The appeal in this case is taken from an order or decree of the Orphans’ Court of Baltimore city, passed on the 9th day of November, 1865, revoking the guardianship of the appellant, and appointing the appellee guardian to Mary Jane McGrath. The case was heard on petition, answer, replication and the testimony set out in the record.
The jurisdiction of the Orphans’ Courts to remove a guardian is derived from the 232nd section of the 93d Article of the Code. That section provides that the Orphans’ Courts “ may, on the application of an infant, or any person in his behalf, suggesting improper conduct in any guardian, either in relation to the care and management of the property or person of any infant, inquire into the same, and at their discretion remove such guardian,” &c.

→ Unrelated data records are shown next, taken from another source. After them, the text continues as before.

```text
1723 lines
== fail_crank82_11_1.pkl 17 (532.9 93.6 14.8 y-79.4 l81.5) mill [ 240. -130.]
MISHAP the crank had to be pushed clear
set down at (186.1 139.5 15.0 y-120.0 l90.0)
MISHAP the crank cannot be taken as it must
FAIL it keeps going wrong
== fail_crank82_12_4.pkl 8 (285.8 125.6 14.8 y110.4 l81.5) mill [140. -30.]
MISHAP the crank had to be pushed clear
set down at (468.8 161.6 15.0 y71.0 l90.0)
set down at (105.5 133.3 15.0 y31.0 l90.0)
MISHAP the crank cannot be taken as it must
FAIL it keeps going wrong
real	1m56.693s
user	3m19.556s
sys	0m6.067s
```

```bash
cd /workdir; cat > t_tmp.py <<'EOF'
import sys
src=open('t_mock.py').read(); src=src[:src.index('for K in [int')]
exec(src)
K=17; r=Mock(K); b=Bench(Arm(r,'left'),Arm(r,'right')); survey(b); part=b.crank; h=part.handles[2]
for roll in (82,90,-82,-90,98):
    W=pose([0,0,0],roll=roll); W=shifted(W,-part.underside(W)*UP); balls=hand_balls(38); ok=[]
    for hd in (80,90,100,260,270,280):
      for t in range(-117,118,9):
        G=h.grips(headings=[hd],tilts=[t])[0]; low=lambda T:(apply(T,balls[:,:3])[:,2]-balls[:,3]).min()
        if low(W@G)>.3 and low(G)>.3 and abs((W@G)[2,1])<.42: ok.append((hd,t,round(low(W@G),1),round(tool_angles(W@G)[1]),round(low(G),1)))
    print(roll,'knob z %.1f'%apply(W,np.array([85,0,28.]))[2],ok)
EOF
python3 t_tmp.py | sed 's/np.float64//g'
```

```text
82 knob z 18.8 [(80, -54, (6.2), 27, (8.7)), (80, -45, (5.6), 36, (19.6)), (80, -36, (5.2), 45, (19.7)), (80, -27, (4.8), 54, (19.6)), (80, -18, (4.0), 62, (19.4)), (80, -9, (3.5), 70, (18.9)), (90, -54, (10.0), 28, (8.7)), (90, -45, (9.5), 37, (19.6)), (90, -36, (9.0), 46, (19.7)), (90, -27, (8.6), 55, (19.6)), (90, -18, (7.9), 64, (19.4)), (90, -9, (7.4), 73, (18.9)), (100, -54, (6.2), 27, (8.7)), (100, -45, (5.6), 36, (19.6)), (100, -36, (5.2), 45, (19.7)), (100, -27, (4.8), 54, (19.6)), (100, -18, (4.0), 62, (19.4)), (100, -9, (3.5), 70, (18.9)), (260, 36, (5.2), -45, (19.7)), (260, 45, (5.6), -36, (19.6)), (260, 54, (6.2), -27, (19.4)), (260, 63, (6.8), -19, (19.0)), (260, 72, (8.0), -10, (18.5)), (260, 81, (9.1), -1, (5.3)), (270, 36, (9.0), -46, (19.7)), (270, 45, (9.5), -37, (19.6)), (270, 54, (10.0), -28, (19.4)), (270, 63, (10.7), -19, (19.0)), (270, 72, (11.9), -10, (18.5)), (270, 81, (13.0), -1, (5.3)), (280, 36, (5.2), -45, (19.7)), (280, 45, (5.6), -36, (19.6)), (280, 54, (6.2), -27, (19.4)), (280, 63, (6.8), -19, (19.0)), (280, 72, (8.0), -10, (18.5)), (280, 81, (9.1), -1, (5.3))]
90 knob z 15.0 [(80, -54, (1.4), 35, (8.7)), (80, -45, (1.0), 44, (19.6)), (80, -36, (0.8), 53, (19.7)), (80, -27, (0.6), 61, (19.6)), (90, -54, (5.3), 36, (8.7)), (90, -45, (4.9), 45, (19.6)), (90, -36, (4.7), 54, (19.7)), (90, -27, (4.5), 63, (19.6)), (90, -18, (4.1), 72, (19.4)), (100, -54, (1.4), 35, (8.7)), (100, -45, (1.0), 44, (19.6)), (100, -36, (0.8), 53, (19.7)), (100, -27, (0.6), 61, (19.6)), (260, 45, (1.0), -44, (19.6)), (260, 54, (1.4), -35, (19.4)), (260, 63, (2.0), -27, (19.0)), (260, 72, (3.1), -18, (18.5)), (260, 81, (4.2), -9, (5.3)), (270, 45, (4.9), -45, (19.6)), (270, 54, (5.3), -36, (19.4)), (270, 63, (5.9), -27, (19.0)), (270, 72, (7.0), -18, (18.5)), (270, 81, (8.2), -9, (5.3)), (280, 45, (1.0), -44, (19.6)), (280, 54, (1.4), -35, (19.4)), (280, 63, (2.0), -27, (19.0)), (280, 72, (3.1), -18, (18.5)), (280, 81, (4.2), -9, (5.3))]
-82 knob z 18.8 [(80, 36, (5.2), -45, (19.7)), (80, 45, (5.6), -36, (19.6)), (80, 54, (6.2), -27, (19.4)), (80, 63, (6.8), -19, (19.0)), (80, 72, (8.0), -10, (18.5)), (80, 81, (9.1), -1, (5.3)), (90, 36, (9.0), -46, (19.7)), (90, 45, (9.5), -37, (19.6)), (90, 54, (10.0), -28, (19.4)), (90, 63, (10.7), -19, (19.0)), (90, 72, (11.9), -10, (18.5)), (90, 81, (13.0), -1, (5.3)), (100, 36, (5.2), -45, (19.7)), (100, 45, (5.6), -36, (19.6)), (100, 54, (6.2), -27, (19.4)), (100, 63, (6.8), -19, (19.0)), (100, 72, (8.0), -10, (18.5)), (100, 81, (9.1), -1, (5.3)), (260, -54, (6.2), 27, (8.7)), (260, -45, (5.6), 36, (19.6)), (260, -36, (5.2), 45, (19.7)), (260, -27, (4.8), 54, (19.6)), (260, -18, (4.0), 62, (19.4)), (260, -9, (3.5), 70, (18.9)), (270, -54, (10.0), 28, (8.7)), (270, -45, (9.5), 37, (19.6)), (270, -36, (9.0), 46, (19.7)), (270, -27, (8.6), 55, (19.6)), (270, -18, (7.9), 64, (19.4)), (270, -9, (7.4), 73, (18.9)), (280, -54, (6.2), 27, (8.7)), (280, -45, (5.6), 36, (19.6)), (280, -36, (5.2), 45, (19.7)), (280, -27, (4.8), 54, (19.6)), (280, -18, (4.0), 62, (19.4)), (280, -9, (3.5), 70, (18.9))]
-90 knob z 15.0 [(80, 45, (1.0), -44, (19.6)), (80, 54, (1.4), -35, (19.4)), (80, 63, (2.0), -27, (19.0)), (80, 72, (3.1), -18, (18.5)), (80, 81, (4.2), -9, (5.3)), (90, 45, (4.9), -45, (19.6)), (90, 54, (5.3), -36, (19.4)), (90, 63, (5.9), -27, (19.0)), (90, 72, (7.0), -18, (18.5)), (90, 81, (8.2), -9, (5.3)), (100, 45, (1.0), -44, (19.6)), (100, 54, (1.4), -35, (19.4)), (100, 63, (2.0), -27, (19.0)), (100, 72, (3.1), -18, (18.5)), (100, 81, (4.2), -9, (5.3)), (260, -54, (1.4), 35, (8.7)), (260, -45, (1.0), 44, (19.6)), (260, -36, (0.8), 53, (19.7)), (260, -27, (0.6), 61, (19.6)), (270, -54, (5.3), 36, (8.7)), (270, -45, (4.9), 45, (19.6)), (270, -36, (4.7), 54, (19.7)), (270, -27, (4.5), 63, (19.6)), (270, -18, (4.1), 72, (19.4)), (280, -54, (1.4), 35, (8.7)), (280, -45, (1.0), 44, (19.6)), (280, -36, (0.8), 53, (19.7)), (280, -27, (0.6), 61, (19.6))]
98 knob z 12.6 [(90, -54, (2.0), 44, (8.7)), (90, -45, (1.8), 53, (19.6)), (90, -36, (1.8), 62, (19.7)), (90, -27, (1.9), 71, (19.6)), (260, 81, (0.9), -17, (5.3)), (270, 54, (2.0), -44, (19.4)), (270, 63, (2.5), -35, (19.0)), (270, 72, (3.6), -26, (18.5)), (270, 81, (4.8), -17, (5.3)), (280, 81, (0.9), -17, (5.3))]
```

The appellant was appointed guardian in October, 1862, and the petition of the appellee was not filed until the 7th day of October, 1865. There was no appeal from the order of the Orphans’ Court by which the appellant was appointed *394guardian; and this Court said, in the ease of Lefever vs. Lefever, 6 Md. Rep., 478, that the act of the Court, in making an appointment of guardian; being the act of a Court oi competent jurisdiction, ought to be supported by every legal intendment, assuming, as we are bound to do, that the first appointment, coming before us thus incidentally, was legally and properly made. But the point before us is the propriety of the Court’s action in revoking the guardianship of the appellant. By the 232nd section of the 93d Article, any application to remove a guardian, according to our construction of that section, must allege impioper conduct on the part of the guardian, either in relation to the care and management of the property or person of the infant; and such an allegation must be sustained by proof.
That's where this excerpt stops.